"Szóbeli feladatok angol felsőfokú nyelvvizsgára" könyv?
Current trends in family life
Many people think nowadays that marriage is becoming obsolete, and indeed, marriages rate continue to slowly decline in developed countries. Childbearing rates are also declining worldwide. It seems that the institution of marriage is much less relevant in some parts of the world than it used to be. Marriage is becoming more of an option for adults, rather than a necessity for the survival of adults and children.
Although marriage is in decline, unmarried cohabitation is on the rise. For some people, it is a pre-marital experience, usually a childless phase where the strength of the relationship is tested before committing to marriage. For others, cohabitation is a real alternative to marriage. In Sweden and Denmark, for example, marriage and cohabitation have become indistinguishable with children being born and reared within both. There, cohabitation is quickly becoming the norm. There are hardly any government benefits favoring marriages or taboos against unmarried cohabitation within religious or cultural institutions.

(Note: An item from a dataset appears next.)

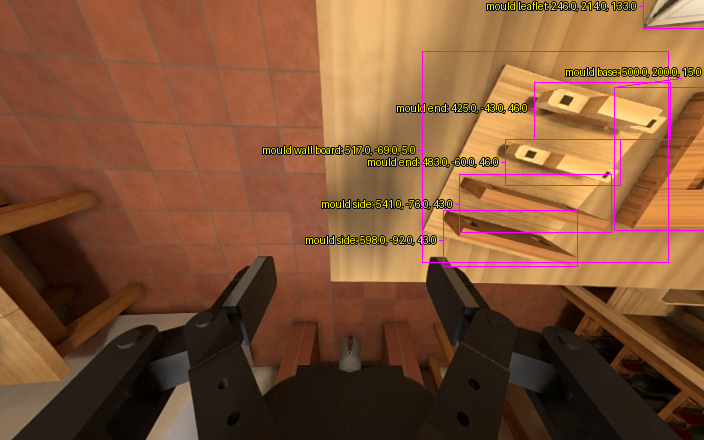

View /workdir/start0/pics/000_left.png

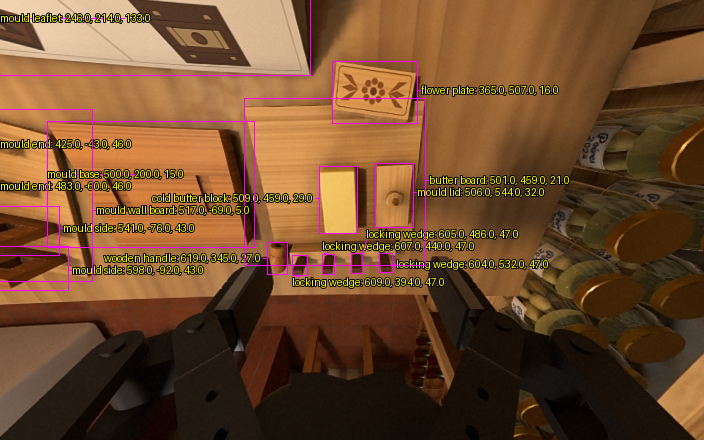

Adults cohabit mainly because they don’t see the point of marriage. Some people may look for more flexibility or freedom in their relationships, or they may feel that they do not have sufficient financial or emotional resources to marry. They may also perceive marriage as a risky undertaking or simply unnecessary once they are already cohabiting. According to psychologists, cohabiters are less likely to support each other emotionally because they hold more positive ideas about divorce and more negative attitudes about marriage in general.
At the same time, we are experiencing an increase in single-parent families as divorce is becoming more common. Globally, one-quarter to one-third of all families are headed by single mothers. Coping with a breakup or a divorce is always painful. Every divorce will affect the children involved and many times the initial reactions are shock, sadness, frustration, anger, or worry. Some children may suffer for many years from psychological and social difficulties within the post-divorce family. But if all goes well, kids may come out of it better, being able to cope with stress, and becoming more flexible and tolerant young adults.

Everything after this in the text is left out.